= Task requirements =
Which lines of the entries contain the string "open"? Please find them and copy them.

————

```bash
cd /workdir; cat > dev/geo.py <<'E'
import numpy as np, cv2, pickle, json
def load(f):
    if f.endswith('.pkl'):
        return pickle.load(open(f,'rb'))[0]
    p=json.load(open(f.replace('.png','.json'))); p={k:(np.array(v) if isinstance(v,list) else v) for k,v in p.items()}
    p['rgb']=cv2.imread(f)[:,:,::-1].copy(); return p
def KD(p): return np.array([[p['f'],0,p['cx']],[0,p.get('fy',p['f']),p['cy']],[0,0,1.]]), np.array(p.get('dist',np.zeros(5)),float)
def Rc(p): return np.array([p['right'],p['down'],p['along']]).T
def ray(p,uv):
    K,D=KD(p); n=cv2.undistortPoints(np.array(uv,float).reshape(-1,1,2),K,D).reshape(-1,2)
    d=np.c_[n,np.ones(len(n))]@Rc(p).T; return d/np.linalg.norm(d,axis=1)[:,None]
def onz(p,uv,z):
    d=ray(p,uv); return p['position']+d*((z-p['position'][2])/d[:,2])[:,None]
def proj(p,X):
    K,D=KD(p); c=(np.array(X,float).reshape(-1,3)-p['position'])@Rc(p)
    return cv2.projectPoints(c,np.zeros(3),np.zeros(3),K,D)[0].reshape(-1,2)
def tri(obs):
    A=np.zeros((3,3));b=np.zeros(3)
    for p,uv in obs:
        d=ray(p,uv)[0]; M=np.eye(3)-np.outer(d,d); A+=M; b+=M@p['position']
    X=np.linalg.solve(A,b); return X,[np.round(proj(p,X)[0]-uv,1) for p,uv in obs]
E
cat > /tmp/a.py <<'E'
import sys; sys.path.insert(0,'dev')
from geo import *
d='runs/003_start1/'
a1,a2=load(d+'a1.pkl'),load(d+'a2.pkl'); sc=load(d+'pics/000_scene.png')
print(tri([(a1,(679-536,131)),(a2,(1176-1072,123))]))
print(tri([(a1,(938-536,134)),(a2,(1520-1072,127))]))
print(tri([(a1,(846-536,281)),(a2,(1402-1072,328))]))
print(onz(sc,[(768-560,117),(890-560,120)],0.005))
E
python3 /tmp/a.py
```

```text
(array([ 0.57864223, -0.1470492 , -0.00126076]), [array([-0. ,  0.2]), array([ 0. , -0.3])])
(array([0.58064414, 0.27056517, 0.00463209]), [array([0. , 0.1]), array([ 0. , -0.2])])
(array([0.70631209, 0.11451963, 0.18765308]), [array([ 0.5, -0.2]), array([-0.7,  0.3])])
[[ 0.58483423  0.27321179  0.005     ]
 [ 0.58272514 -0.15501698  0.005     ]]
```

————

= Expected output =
        return pickle.load(open(f,'rb'))[0]
    p=json.load(open(f.replace('.png','.json'))); p={k:(np.array(v) if isinstance(v,list) else v) for k,v in p.items()}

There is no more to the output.